Until recently, most refugees entering Bulgaria from Turkey wouldn’t hang around, seeking to continue their journeys towards western Europe. But now they are finding themselves stranded in the EU’s poorest country.
The reason is that tighter border controls introduced since July have made it much harder for people to follow the usual route of crossing from Bulgaria into Serbia, and from there further west.
And if they do make it to Serbia, then getting into Hungary — which last year erected a fence topped with razor wire — has become tougher still with authorities expelling any migrant caught near the border.
Iraqi Kurd Azhuan Arhwanssara, for instance, says that after laying low “20 to a room” in a Roma ghetto in Sofia, he took his chances this summer and tried to cross into Serbia — but was turned back by Serbian border guards.
“We didn’t come this far to give up,” the 22-year-old musician told AFP at a migrant shelter at Vrajdebna in the outskirts of the Bulgarian capital. He’s not abandoning his dream of making it to “England or Canada.”
Ivan Penkov, director of the now overflowing shelter, said that Arhwanssara’s story has become more common in recent weeks, and that in August his facility’s 320 places “were filled up in less than 10 days”.
“Since July, several groups of migrants disappeared from our refugee centre,” Penkov told AFP in a visit this week. “But then they came back, having failed to cross into Serbia.”
Alan, a 13-year-old Syrian, is another case in point. He broke his leg in a forest while trying to cross into Serbia and was turned back, together with his companions, by Bulgarian border police.
And going north from Bulgaria into Romania can be dangerous, since it means crossing the raging Danube river that marks the border between the two countries and where crossing points are rare.
Earlier this week a boat capsized on the river. Three asylum seekers drowned and three went missing, some of them children.
Police are finding ever more refugees hidden in vehicles on the bridge linking the two countries at Ruse, said local police chief Dimitar Chorbadzhiev.
Fewer than 20% of the 5,310 places available in Bulgarian reception centres were filled at the end of May. Now they are almost full.

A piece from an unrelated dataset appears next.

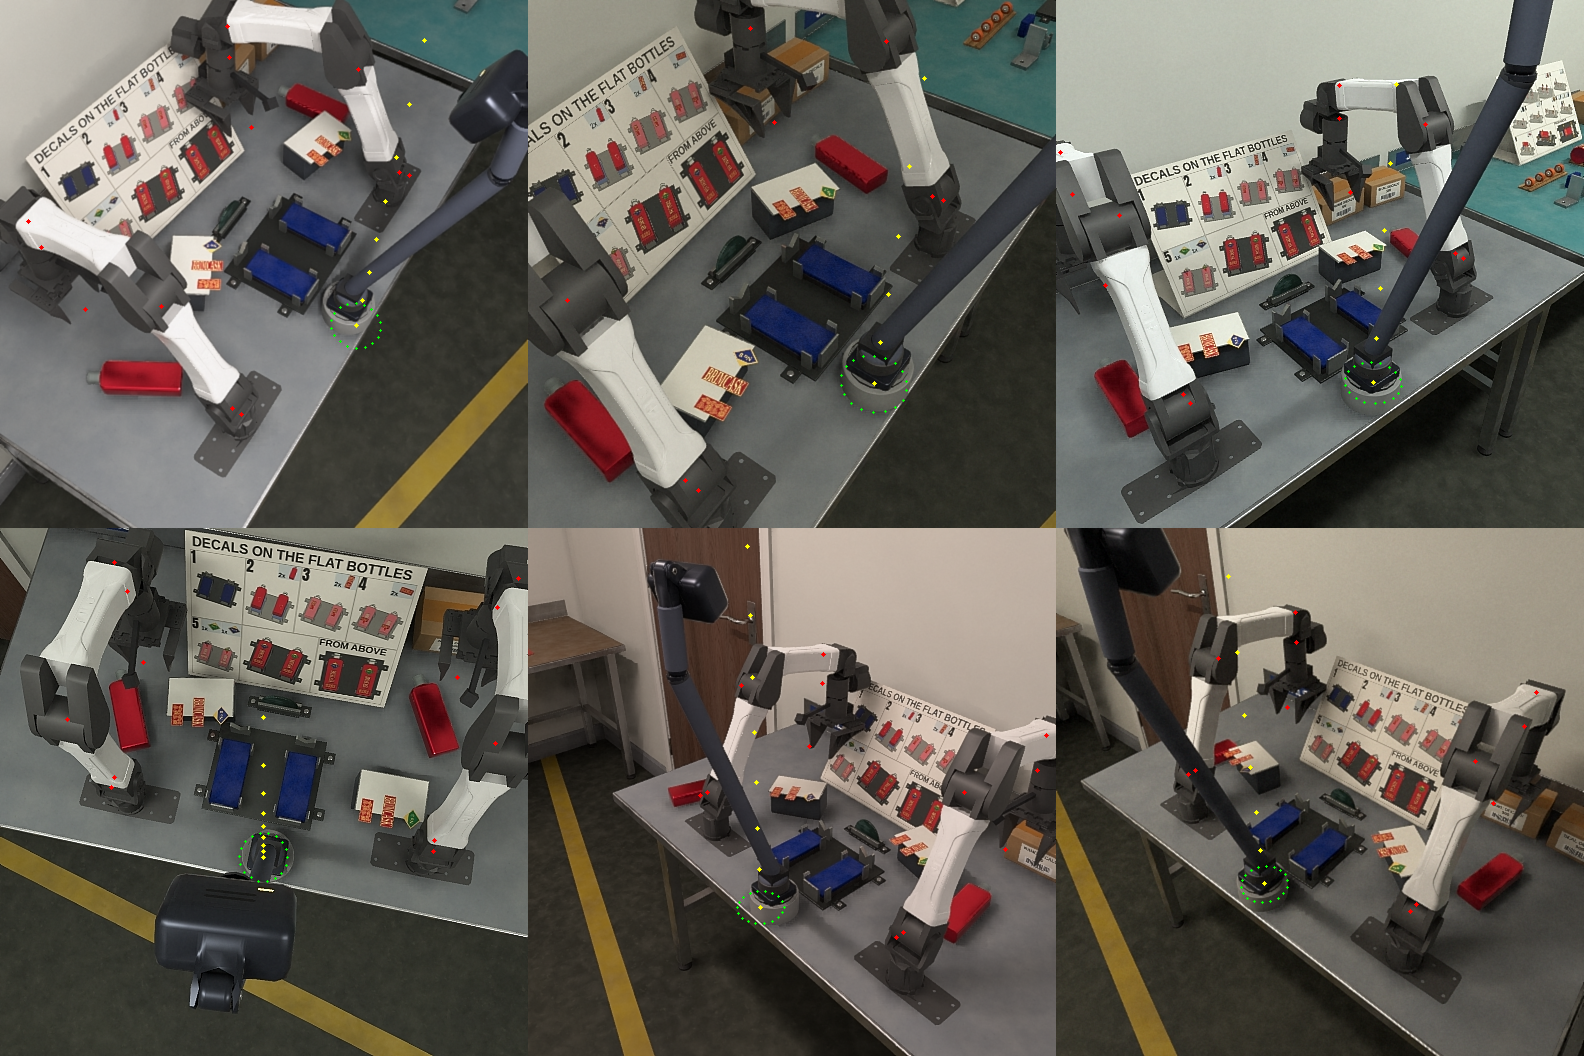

“Before, more than 90% of those who arrived in Bulgaria left again (for somewhere else). Now they have nowhere to go,” said Georgy Voynov, a lawyer with rights group the Helsinki Committee.
Estimated at around 10,000, the number of migrants stranded in Bulgaria remain modest compared to the roughly 60,000 stuck in Greece or the almost 130,000 who have crossed the Mediterranean to Italy so far this year.
But the Bulgarian government is still worried that it will become a “buffer state” between Turkey and the rest of the European Union where migrants are stuck, according to Interior Minister Rumiana Bachvarova.
Prime Minister Boyko Borissov’s response has been to seek help from fellow EU leaders, who are meeting in Bratislava on Friday (16 February), to help stop migrants entering Bulgaria in the first place. Bulgaria has already strung up a barbed wire barrier that will soon cover most of its 259-kilometre (160-mile) border with Turkey.
Bulgaria has already strung up a barbed wire barrier that will soon cover most of its 259-kilometre (160-mile) border with Turkey.
“I want more than statements of solidarity,” Borissov said while visiting Bulgaria’s border with Turkey this week. “At the Bratislava summit I will insist on €160 million ($180 million) being granted immediately.”
He appears to have won the backing of EU President Donald Tusk and European Commission head Jean-Claude Juncker who said this week that 200 EU border guards and 50 vehicles would be deployed.
At the same time, Borissov has visited Ankara and Berlin in recent weeks trying to ensure that the EU’s crucial deal with Turkey, under which Turkey stops migrants entering the EU, does not fall apart.
“The consequences of a failure (of this agreement) would be catastrophic,” Borissov said.